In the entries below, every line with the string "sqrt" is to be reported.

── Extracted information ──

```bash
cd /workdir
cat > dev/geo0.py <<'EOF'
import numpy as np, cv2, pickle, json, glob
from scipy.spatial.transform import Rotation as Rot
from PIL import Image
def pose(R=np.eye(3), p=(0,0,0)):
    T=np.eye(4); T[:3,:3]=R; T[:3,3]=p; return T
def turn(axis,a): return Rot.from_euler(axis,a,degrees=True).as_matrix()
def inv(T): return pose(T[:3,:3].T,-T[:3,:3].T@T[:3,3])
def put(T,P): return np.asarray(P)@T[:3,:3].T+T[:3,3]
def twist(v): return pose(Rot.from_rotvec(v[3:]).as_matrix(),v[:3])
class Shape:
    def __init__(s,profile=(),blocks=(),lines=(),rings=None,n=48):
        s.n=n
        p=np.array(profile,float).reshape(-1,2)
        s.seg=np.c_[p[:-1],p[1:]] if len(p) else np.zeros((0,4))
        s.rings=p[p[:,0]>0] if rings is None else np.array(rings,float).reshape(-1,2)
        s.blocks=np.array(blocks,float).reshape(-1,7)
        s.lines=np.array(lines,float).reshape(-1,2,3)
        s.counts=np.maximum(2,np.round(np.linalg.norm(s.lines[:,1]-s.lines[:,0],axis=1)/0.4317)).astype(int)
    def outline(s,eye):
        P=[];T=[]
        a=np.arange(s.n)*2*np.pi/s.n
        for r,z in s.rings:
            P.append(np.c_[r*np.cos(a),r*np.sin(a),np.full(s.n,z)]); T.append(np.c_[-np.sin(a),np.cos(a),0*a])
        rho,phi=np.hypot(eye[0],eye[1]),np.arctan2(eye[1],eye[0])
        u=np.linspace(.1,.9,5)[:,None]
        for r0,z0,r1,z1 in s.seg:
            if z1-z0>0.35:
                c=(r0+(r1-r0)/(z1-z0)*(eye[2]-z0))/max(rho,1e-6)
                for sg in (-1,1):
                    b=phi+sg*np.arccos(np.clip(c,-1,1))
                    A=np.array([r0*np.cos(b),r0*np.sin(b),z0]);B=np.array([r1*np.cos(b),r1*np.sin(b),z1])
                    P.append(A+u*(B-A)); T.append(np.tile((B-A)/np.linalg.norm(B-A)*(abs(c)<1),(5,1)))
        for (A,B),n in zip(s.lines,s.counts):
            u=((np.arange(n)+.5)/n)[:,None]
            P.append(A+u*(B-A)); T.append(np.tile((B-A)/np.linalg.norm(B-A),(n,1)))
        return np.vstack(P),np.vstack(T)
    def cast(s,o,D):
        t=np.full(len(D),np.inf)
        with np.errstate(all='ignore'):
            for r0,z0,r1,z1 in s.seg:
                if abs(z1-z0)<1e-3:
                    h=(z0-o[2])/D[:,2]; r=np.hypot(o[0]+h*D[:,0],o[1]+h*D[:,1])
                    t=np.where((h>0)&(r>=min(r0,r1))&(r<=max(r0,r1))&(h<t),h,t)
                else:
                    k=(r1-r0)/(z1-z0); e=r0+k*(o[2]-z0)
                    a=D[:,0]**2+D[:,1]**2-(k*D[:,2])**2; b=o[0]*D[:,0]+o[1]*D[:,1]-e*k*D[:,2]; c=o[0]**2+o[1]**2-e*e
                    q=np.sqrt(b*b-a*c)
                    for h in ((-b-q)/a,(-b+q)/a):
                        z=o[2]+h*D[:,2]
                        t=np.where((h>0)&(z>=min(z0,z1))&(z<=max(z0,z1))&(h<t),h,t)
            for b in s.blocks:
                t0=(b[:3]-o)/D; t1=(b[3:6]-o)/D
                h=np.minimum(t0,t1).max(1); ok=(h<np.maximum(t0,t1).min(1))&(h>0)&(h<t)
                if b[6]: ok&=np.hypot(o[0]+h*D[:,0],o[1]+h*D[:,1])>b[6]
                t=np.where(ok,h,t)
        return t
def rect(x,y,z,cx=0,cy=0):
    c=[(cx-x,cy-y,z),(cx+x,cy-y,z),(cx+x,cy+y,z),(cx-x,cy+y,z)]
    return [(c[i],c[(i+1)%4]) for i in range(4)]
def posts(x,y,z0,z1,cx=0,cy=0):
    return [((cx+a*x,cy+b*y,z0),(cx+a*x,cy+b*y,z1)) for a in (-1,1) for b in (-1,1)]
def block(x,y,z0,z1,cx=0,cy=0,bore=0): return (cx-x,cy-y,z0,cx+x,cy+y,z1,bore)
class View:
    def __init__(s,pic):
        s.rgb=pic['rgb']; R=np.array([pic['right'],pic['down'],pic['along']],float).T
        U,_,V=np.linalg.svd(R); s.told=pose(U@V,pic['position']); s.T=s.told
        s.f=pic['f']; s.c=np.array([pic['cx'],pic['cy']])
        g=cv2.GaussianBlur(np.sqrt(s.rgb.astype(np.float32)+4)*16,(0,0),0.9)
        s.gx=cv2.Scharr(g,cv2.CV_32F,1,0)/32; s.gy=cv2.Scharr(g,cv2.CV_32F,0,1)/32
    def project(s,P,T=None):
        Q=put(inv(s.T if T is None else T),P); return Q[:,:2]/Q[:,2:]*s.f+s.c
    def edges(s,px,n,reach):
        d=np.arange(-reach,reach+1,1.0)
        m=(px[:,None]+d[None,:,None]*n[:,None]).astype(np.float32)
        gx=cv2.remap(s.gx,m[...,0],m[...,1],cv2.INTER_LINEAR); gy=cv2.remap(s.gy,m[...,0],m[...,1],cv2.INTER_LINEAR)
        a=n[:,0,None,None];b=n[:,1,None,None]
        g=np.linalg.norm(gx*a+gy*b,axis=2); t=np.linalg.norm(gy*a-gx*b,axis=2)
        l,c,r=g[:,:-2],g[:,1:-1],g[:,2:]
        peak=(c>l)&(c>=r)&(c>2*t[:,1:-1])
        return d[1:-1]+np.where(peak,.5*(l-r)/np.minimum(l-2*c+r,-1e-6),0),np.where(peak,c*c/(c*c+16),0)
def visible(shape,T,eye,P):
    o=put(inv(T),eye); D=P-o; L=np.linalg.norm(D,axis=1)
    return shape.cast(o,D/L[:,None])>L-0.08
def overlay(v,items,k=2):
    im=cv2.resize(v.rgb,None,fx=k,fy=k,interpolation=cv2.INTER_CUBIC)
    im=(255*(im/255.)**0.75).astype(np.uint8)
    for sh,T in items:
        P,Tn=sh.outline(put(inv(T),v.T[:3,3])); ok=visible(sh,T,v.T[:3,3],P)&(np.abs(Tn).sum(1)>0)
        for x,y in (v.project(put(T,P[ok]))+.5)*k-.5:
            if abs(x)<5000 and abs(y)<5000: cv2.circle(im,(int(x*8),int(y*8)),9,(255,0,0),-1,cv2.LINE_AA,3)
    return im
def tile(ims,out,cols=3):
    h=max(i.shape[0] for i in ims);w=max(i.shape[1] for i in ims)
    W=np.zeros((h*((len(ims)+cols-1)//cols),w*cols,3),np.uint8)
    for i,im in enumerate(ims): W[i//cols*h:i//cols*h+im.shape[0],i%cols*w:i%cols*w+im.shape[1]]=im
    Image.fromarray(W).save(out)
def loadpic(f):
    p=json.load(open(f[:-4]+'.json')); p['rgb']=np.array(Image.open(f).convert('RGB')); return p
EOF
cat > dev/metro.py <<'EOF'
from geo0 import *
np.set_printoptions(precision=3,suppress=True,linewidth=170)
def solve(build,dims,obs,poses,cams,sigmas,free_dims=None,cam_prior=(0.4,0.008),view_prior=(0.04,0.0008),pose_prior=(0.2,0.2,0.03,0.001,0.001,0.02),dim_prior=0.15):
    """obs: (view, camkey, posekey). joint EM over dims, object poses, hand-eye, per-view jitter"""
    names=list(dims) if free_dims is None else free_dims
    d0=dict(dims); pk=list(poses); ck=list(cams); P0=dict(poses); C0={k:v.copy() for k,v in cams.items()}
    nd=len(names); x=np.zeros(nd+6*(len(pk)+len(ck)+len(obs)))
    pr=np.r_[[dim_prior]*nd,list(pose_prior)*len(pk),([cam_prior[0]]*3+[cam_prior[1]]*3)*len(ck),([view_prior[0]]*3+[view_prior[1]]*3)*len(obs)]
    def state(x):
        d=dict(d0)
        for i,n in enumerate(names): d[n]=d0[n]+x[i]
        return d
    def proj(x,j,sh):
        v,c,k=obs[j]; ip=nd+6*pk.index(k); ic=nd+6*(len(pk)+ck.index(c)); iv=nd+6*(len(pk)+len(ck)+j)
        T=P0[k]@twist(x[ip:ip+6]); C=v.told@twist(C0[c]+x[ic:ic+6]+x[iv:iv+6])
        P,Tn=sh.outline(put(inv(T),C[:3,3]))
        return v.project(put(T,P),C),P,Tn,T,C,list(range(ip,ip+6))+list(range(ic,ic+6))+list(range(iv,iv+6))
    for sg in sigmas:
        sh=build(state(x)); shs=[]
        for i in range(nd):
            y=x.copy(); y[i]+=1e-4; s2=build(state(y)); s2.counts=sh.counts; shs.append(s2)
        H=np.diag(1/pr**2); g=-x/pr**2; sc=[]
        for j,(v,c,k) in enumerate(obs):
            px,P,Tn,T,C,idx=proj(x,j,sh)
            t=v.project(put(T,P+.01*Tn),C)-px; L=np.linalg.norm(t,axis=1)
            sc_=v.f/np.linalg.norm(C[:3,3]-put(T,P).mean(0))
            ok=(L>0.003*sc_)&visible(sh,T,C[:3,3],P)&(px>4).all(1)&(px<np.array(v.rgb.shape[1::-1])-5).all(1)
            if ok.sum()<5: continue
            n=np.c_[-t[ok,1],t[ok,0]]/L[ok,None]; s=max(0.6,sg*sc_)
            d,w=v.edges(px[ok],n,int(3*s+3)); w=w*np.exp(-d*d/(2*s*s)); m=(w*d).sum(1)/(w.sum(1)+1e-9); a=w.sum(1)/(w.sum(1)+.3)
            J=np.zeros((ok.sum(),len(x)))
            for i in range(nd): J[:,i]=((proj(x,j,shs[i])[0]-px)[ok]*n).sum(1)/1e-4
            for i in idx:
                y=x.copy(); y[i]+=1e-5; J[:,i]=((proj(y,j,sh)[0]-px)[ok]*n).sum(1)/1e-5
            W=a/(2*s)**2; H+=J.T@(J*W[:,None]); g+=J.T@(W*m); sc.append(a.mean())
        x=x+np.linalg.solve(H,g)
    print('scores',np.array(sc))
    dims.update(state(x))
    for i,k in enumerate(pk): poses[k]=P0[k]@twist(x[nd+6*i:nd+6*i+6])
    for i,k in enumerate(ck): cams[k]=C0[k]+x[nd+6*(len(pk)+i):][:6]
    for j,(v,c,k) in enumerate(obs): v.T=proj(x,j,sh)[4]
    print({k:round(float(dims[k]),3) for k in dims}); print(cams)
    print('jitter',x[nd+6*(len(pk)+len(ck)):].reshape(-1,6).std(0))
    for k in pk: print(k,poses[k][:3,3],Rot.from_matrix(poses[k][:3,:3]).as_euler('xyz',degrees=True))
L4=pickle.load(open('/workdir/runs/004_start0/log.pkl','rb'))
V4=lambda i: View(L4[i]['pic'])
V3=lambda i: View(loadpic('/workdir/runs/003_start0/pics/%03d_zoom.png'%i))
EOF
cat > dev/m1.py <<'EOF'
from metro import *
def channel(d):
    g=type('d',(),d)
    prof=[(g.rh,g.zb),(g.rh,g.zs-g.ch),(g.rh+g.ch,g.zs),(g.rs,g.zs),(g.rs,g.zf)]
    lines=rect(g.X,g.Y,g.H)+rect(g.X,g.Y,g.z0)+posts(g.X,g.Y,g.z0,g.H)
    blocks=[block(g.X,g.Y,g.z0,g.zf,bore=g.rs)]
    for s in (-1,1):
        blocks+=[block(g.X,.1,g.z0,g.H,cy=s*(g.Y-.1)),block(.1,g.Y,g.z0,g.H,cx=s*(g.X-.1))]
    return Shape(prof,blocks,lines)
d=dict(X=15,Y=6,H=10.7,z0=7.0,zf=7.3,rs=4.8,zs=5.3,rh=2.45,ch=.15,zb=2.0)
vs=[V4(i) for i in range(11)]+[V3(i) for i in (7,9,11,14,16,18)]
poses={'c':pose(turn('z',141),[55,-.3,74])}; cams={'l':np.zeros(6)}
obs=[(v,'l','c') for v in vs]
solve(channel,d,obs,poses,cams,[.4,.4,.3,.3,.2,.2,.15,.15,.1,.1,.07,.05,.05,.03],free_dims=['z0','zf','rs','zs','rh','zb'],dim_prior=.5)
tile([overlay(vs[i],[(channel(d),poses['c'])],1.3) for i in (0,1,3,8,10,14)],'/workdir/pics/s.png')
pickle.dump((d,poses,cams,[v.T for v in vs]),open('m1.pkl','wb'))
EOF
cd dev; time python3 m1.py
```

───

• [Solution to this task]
                    q=np.sqrt(b*b-a*c)
        g=cv2.GaussianBlur(np.sqrt(s.rgb.astype(np.float32)+4)*16,(0,0),0.9)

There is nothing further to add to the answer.